I’ve been working so much overtime and despite all of that we’re in a really bad spot but he still almost never helps with anything if I ask. He just barks orders at me and then tells me he has to go to another meeting. Or, he won’t meet with me at all and pawns me off on other people who have been mostly unresponsive or unhelpful.
I know he’s writing a bad performance review for me. To make matters worse my supervisor has just gone out on leave unexpectedly. No reason or time frame given and the manager he reports to is my interim. I had a 1:1 scheduled with my supervisor the day he went out on leave and I planned to discuss this guy with him and to maybe be asked to be rolled off but that was of course canceled. I’m not sure how to handle a conversation like that with the interim mgr who has zero rapport with me.
I have been on bigger and more complex projects than this and I excelled. I have years of good to excellent performance reviews but I know how my company is. None of that will matter. I’m worried about a PIP. I worry that discussing the way I’m being treated will make things worse for me. I really don’t know what to do. There was a round of layoffs today and tbh, I wish they picked me. Severance till October and not dealing with this asshole would be pretty amazing.
How do I address this? How do I sound credible to someone who doesn’t know me? Is trying to get ahead of it by talking to the interim manager the right thing to do? I’m actively looking for a new job I just need to survive until I get one.

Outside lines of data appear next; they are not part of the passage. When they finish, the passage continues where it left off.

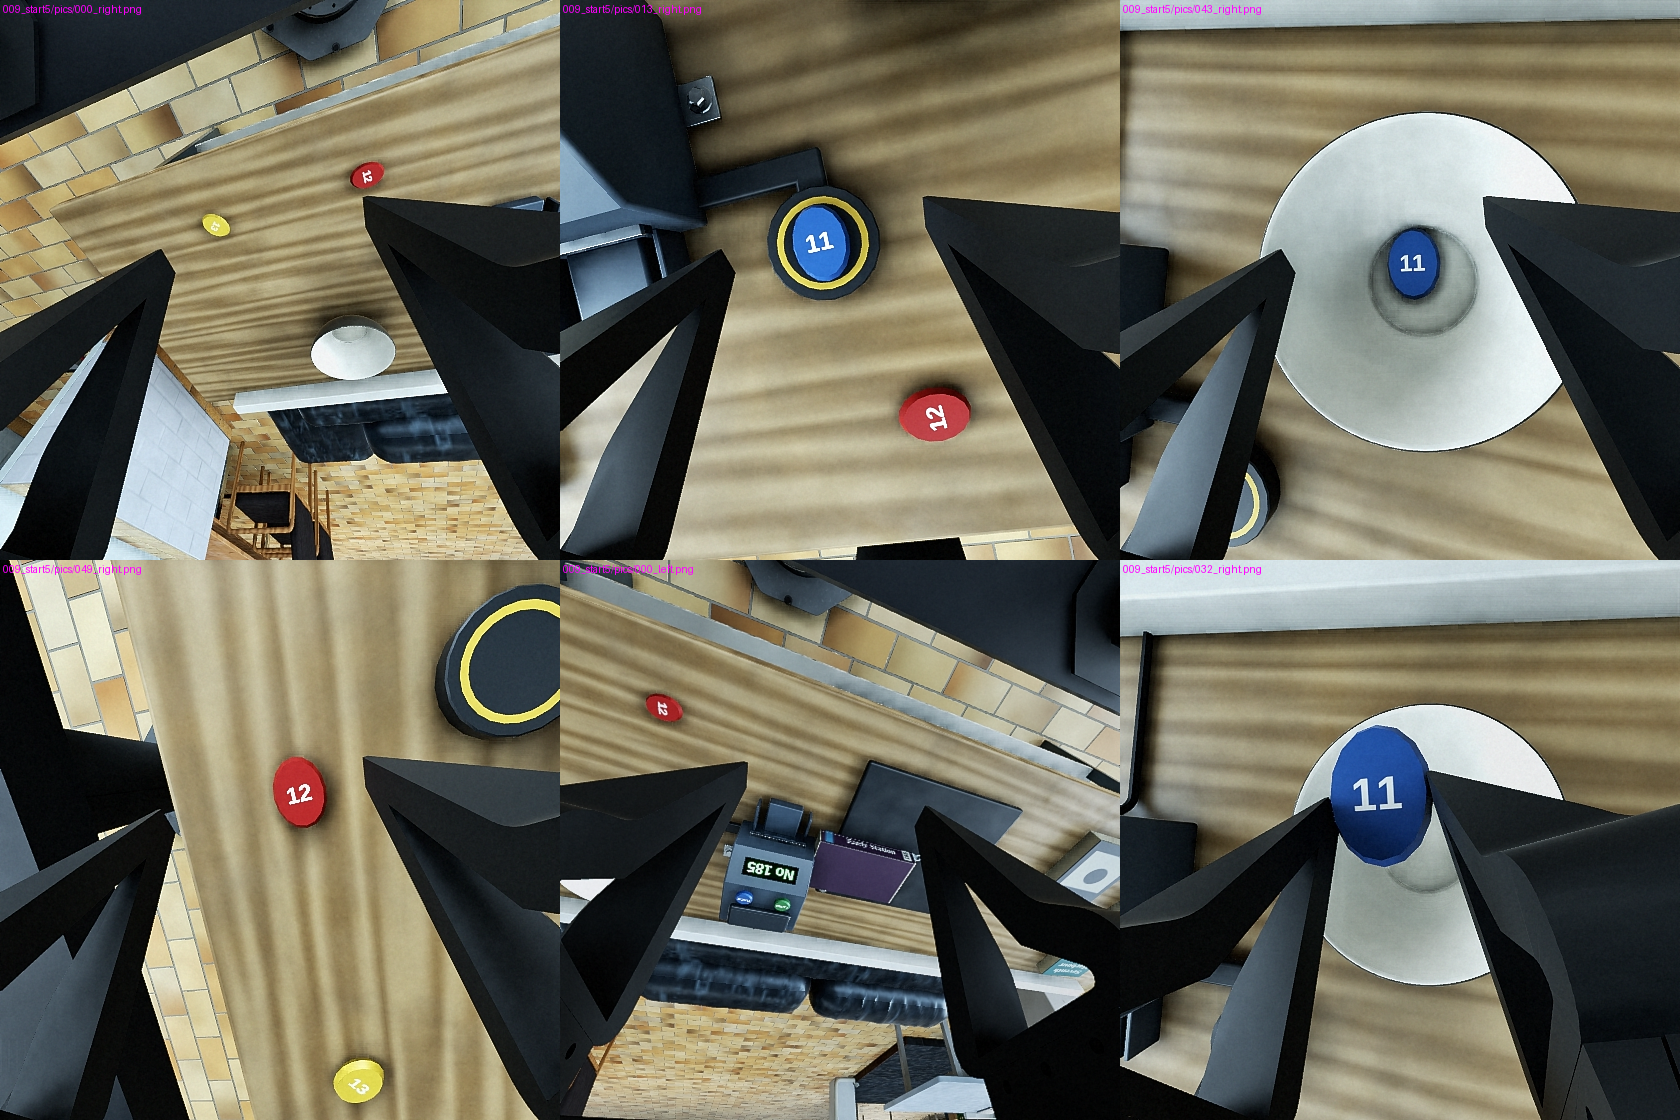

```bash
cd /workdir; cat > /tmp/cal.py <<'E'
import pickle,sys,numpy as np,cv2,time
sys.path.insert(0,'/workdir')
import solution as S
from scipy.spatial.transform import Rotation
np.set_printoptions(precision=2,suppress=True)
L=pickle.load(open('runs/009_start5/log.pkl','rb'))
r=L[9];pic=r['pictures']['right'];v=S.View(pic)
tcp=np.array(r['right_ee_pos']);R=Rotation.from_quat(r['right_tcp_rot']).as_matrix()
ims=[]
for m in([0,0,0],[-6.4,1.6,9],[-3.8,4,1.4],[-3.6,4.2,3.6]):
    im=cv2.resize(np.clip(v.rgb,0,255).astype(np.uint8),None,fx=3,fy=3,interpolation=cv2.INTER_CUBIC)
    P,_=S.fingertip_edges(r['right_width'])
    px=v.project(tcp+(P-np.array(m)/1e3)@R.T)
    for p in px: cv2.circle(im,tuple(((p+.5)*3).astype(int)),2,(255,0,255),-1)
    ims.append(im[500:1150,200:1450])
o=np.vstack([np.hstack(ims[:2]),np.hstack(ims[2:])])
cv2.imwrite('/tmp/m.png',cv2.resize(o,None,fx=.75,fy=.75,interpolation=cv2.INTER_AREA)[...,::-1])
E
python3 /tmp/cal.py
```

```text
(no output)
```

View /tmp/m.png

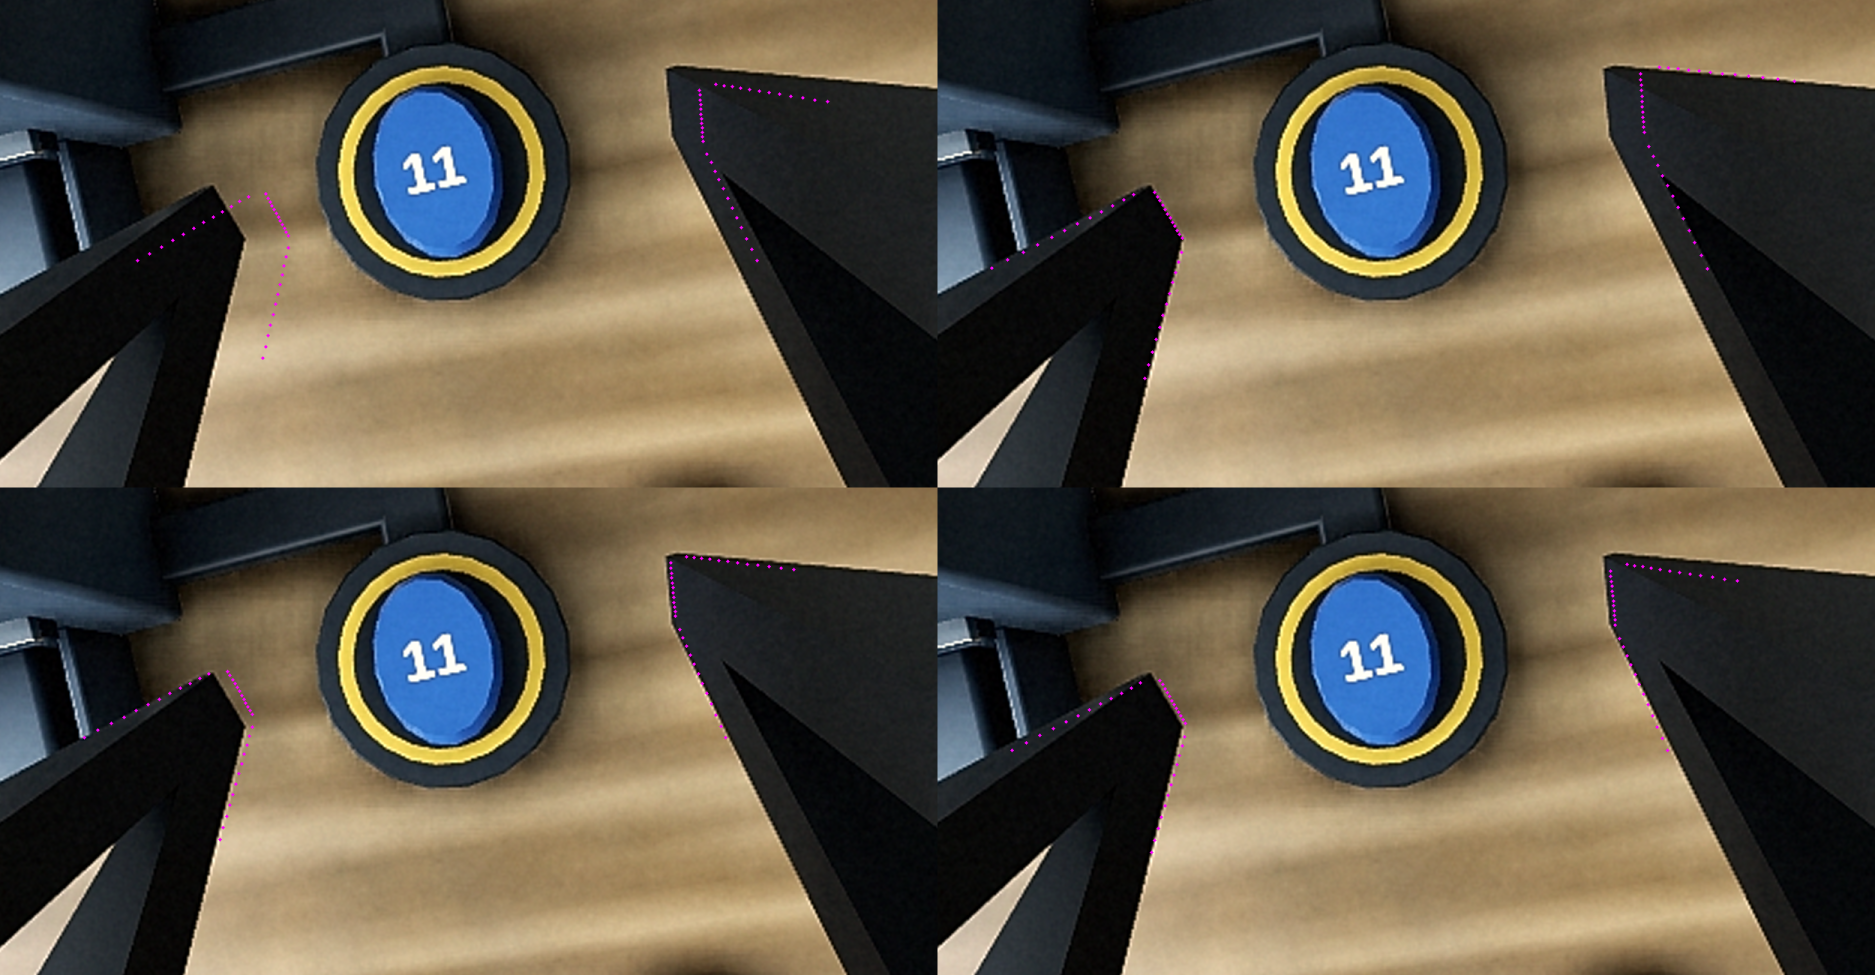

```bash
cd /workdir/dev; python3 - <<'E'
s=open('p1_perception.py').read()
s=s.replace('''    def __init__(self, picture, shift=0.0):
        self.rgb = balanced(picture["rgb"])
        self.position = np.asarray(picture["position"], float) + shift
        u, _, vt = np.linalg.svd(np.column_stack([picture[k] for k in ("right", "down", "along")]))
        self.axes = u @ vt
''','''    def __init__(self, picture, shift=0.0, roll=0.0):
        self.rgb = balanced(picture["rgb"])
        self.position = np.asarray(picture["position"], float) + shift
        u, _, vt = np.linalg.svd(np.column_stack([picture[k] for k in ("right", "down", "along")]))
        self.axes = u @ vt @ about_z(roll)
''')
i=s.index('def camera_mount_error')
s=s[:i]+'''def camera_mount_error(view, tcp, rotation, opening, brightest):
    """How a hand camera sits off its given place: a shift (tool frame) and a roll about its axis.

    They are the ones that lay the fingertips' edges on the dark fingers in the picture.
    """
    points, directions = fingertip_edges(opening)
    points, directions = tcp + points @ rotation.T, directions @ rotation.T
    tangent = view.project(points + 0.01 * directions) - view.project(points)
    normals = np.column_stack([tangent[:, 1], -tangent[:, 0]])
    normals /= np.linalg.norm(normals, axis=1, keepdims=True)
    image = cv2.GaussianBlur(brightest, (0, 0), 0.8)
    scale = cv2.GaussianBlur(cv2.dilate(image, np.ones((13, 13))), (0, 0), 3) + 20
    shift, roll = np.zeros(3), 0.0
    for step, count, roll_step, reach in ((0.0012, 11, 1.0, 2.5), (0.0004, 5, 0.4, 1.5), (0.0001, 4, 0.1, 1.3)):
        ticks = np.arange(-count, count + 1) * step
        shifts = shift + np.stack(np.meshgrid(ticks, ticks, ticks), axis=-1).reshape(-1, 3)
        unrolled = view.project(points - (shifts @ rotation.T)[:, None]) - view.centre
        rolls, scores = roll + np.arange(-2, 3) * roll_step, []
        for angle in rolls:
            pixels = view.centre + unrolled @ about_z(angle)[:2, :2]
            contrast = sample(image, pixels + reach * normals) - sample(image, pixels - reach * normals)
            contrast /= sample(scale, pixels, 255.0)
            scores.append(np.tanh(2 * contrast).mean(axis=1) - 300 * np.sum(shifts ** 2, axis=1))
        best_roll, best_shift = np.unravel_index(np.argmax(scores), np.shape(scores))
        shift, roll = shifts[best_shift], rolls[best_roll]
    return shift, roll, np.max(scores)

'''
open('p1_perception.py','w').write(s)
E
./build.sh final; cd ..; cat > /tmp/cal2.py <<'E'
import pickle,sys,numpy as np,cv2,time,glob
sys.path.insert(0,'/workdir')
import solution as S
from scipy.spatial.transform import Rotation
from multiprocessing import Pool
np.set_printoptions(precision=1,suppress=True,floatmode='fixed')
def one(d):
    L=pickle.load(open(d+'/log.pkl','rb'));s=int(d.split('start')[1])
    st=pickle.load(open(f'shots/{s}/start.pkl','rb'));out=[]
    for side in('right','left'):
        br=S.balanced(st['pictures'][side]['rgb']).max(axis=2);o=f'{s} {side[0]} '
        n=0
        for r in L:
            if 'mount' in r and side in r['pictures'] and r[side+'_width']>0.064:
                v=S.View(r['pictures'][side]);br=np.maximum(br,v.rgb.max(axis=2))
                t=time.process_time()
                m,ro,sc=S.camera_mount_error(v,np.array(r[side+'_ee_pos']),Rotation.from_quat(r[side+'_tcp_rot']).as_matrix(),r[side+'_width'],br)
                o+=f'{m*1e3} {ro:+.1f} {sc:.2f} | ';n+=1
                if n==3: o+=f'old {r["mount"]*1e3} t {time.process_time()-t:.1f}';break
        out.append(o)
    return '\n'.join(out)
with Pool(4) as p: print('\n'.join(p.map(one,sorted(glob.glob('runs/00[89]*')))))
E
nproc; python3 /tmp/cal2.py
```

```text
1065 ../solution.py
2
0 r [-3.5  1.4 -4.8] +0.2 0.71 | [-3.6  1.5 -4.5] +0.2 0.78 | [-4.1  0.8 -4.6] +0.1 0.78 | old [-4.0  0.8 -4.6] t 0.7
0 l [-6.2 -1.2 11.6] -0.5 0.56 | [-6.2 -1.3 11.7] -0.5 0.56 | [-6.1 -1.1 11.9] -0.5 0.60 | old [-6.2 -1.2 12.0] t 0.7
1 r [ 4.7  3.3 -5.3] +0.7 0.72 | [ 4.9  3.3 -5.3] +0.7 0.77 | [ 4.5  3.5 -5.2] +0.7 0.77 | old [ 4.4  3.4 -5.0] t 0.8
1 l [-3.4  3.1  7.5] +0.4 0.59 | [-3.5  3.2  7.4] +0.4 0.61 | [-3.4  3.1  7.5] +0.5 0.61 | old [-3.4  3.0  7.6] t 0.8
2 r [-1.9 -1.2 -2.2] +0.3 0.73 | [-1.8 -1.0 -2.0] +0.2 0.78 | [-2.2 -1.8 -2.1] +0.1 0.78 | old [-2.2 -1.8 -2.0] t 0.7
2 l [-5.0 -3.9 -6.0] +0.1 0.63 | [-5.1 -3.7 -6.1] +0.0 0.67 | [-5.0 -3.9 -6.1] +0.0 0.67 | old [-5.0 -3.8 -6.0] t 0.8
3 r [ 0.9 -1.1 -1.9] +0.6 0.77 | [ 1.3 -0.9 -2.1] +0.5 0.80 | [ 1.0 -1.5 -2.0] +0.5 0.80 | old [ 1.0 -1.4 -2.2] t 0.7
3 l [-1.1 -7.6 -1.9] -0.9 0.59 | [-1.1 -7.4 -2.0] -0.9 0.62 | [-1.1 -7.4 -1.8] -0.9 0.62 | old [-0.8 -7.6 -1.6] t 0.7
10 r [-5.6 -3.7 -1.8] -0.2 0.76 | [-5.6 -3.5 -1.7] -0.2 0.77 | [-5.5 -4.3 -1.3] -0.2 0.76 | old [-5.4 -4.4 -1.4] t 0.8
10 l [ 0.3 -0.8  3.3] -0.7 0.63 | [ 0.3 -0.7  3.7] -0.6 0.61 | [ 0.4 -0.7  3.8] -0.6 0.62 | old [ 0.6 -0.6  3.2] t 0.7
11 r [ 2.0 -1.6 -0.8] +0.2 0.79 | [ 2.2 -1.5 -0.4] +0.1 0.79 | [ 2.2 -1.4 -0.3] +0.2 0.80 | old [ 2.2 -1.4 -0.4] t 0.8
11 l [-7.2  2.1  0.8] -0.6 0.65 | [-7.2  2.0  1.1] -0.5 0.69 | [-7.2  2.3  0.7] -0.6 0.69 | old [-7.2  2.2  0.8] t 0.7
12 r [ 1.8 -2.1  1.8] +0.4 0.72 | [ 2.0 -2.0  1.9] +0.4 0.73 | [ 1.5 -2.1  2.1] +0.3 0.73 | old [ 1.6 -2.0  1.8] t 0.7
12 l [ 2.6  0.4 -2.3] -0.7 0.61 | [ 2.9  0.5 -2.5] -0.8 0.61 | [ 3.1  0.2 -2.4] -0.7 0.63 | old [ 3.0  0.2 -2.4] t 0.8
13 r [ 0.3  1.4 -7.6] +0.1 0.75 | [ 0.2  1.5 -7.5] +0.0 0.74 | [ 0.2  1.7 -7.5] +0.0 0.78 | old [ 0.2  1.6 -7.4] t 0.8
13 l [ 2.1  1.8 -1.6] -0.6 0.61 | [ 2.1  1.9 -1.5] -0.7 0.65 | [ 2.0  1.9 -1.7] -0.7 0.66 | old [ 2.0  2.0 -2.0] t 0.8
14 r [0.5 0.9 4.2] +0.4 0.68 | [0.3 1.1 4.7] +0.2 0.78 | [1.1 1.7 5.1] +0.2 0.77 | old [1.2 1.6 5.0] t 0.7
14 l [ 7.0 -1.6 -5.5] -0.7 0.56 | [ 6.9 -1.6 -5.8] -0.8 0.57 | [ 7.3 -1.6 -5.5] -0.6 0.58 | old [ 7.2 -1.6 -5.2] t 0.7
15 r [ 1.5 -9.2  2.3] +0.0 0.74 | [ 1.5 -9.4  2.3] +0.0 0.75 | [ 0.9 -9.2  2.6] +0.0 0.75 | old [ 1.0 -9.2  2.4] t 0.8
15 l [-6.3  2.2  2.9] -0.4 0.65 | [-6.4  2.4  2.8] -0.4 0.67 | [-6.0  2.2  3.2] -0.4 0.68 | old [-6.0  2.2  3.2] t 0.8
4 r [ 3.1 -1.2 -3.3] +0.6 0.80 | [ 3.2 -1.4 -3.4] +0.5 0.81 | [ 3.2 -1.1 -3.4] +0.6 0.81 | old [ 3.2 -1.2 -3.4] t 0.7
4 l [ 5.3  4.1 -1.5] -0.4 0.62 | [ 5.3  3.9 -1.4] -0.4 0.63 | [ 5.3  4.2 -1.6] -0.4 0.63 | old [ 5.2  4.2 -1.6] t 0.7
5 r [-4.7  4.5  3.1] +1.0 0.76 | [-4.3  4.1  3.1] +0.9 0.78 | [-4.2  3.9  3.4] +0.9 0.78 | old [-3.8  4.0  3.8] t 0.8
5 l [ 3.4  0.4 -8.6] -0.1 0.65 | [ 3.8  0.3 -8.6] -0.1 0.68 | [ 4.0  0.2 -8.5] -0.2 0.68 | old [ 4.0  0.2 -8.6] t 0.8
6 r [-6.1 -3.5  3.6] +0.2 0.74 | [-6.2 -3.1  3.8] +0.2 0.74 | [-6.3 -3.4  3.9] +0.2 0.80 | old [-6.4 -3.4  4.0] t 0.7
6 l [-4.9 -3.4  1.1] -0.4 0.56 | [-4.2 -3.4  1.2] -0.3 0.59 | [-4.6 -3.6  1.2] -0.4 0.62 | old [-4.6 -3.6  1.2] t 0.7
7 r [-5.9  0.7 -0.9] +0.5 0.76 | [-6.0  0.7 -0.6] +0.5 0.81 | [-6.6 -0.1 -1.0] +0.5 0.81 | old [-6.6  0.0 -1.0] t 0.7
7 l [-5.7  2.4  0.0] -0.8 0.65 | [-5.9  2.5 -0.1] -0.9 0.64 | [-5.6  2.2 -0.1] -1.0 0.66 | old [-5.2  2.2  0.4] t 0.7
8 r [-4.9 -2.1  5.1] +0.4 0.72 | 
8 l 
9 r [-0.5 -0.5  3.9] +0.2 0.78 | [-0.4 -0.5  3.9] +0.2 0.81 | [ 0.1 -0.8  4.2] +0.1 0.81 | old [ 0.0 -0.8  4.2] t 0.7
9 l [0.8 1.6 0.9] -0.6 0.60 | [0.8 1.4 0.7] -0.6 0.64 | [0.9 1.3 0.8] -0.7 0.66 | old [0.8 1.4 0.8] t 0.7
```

Edit: things have improved a bit. I was moved to a different mgr who is known as being a great advocate. The engagement mgr from a previous project is looking for folks to join her current one so I told my new supportive mgr I’d be interested if possible. She reached out to the engagement mgr and the EM was super excited she might have me back on one of her projects. The two of them are working on getting me over to her project, which is a huge relief. I just heard today that they are working on extending people on my current project so I’m really hopeful that they (EM and new mgr) can push back and say I’m not available to be extended because I’m going to this other project. The only downside is that if I waited to be rolled off this one then I’d have some time inbetween projects I could use to find another job. But I think of the options, staying on my current project is riskier because of the bad reviews, stress and I’m obviously not building relationships for things like job references. So I’m crossing my fingers I get put on this other project and I will take periodic days off to focus on my job search. If it’s like the last one with the EM it will be busy and difficult with a lot of OT but that also means I’ll accrue time off faster and make more money. It’s stress but good stress. I learned a lot and enjoyed my work with her.